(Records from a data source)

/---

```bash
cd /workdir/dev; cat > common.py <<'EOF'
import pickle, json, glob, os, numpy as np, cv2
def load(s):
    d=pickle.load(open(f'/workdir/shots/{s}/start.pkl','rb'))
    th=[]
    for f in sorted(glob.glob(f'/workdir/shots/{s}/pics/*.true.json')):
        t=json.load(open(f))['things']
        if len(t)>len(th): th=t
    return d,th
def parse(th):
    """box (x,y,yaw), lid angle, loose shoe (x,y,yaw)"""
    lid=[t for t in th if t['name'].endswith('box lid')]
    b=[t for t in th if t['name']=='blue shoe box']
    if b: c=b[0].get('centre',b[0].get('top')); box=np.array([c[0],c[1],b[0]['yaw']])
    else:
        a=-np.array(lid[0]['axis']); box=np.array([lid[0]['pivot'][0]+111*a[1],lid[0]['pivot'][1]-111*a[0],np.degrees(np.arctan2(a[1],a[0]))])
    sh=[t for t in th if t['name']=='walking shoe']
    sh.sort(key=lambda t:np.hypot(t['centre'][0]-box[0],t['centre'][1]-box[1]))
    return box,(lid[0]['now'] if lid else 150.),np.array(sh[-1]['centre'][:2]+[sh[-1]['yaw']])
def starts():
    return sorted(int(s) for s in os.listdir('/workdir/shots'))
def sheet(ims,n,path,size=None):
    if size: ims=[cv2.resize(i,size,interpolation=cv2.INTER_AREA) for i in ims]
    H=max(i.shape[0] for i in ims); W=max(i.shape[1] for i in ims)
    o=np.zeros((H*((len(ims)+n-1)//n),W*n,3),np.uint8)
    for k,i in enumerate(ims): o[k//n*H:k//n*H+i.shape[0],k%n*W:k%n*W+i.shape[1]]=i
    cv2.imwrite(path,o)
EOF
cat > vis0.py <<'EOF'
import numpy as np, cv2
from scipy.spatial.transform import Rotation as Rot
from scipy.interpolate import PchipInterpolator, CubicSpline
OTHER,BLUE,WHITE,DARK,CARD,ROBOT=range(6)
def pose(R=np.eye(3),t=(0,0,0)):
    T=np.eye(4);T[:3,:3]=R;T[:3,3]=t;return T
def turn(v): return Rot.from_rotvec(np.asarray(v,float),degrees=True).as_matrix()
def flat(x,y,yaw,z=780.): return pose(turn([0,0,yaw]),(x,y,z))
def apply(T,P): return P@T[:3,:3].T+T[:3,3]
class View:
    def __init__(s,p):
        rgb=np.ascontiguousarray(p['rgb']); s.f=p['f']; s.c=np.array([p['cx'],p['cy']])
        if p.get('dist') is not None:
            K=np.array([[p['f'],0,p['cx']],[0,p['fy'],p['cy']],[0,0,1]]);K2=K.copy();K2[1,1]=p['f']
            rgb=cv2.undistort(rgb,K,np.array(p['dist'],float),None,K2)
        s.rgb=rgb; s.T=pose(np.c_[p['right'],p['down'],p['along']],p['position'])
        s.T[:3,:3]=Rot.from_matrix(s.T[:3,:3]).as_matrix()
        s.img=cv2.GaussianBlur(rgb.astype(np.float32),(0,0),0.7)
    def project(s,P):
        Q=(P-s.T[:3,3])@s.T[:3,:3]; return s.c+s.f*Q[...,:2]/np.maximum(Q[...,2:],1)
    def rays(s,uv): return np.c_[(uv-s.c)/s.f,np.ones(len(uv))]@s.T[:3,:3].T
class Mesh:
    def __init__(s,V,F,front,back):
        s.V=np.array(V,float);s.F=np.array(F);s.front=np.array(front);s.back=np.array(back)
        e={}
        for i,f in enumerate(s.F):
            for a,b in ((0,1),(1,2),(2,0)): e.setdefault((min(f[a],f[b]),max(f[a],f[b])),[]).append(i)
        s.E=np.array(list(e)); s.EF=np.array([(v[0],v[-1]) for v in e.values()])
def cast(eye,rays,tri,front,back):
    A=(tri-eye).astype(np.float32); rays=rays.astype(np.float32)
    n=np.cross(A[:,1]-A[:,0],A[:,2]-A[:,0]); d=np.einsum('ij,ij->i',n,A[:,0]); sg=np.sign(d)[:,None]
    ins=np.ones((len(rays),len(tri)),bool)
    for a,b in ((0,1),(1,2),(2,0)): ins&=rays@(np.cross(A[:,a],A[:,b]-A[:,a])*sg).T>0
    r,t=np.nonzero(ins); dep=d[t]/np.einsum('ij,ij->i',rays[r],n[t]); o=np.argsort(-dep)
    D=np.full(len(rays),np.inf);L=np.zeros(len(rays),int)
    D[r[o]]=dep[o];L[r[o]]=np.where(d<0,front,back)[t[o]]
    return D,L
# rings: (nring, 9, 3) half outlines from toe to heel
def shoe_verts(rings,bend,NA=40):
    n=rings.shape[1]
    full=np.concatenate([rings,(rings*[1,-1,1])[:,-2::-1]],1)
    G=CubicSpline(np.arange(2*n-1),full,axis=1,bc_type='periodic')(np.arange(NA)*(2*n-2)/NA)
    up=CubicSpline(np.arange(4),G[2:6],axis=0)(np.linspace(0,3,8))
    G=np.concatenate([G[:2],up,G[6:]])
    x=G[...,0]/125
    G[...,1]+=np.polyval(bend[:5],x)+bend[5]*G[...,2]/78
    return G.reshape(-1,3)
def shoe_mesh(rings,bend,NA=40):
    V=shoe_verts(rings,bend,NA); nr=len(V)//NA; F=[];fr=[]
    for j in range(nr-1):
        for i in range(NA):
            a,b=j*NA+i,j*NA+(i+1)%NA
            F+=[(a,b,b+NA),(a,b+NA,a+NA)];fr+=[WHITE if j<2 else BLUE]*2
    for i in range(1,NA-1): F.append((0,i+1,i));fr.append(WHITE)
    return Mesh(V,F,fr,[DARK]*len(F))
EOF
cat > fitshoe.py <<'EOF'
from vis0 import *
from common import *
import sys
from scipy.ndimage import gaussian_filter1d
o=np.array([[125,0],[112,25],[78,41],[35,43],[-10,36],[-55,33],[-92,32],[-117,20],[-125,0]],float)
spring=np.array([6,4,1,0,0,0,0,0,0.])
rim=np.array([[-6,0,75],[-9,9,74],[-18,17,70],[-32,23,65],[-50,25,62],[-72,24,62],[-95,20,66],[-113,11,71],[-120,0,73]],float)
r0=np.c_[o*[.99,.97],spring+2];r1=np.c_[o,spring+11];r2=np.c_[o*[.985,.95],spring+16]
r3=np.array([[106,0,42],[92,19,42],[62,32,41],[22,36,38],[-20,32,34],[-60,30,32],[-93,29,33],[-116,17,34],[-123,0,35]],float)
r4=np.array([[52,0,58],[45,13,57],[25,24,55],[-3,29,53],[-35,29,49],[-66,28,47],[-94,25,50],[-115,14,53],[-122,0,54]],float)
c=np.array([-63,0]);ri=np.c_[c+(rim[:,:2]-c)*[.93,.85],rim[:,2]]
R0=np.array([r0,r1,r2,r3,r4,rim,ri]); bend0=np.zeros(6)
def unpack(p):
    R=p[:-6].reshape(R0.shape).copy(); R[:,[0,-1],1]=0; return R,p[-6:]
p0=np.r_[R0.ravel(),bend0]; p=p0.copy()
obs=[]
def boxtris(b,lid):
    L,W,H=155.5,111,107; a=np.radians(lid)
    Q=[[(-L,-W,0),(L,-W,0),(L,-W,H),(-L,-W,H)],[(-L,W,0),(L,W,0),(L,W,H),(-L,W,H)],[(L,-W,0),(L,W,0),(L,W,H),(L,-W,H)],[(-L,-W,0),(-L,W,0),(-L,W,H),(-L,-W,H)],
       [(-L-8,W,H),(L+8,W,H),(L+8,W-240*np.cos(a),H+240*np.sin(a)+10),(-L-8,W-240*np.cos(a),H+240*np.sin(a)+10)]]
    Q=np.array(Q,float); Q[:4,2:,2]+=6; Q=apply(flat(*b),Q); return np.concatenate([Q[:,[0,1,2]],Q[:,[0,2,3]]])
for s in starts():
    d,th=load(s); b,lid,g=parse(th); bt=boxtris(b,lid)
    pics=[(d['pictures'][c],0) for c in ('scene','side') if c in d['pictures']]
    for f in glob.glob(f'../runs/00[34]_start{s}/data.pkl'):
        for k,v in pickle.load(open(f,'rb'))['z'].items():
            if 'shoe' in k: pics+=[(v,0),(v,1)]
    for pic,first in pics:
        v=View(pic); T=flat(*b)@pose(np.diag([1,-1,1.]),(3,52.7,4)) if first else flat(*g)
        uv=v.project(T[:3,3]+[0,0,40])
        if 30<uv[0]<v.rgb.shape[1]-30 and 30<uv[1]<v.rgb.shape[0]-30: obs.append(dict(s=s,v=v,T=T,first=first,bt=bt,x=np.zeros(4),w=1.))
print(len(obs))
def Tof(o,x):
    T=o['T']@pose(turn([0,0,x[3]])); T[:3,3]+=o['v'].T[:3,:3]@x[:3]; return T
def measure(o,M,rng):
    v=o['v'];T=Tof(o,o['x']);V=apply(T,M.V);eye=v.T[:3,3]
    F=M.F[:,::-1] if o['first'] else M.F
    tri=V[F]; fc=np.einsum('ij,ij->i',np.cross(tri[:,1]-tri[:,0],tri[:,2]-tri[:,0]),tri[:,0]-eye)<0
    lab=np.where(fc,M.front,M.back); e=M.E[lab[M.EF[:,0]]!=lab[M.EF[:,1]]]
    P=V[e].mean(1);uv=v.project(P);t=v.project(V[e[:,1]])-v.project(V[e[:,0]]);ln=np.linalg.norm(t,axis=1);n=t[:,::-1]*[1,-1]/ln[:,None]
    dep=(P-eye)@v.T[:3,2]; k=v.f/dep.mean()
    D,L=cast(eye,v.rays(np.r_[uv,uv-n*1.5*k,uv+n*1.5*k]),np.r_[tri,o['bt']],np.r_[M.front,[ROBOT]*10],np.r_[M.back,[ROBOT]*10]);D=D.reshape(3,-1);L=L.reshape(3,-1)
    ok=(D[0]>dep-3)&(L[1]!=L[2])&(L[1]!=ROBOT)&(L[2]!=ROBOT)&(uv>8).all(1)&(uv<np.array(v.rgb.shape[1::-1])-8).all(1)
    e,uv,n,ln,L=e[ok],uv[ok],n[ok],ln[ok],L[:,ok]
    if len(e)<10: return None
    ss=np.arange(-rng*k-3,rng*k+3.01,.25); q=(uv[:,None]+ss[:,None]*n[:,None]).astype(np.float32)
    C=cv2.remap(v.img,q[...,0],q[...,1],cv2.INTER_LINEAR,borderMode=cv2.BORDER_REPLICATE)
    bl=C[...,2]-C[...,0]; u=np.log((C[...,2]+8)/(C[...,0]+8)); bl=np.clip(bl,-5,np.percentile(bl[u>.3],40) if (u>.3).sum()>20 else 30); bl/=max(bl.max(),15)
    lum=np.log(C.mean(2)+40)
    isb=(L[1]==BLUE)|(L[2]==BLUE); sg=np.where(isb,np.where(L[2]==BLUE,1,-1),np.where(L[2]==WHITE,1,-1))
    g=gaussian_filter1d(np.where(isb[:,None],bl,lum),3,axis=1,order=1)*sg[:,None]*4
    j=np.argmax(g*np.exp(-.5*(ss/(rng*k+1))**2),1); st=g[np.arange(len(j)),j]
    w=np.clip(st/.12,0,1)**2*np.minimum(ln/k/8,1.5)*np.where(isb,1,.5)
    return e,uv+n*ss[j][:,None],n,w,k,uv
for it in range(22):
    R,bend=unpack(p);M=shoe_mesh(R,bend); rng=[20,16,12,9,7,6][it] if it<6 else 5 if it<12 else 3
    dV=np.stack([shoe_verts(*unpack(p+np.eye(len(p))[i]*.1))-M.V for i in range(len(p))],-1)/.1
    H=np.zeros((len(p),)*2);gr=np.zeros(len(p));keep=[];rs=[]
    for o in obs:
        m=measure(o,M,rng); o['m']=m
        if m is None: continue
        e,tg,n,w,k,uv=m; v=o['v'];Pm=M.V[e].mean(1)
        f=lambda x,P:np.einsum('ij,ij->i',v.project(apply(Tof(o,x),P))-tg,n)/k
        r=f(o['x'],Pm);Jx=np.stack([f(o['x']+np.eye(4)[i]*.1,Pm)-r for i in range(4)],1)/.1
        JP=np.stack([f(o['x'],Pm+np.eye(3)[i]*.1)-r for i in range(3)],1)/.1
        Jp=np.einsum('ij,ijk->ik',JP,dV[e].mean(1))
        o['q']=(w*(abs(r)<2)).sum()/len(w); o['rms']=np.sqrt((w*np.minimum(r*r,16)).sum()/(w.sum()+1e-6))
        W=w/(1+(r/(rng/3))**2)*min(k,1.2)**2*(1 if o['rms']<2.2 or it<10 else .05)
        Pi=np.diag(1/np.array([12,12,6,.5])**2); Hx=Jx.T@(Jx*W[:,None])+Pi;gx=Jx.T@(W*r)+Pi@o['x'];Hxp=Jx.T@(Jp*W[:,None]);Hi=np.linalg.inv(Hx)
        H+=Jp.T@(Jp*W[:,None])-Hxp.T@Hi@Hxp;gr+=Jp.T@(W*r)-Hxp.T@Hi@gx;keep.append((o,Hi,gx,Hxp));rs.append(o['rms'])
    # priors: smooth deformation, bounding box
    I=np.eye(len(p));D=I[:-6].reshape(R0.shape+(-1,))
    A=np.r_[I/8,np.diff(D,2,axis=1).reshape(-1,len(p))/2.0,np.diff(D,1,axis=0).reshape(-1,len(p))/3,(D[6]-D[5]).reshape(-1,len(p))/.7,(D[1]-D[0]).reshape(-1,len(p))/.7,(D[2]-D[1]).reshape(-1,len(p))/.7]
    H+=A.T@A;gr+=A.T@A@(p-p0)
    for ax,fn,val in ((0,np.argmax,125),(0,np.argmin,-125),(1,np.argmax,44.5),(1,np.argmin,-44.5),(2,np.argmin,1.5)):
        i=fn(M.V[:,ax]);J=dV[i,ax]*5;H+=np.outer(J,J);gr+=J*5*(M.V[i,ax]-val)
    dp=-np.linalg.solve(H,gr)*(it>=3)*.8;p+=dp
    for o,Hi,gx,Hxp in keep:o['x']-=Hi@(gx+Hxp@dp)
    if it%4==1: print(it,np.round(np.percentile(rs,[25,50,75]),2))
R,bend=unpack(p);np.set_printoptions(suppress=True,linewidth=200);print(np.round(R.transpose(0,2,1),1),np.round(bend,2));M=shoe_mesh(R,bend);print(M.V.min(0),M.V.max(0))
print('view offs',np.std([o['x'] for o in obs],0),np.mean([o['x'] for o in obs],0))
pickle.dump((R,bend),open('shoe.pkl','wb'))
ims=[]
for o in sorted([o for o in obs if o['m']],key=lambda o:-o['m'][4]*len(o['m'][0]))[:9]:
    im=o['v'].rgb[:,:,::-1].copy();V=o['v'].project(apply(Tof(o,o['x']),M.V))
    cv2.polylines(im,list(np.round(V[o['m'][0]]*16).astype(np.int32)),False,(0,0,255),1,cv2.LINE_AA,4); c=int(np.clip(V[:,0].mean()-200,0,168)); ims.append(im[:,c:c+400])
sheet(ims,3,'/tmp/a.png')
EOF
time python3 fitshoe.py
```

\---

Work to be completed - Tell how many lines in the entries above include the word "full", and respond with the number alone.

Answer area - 3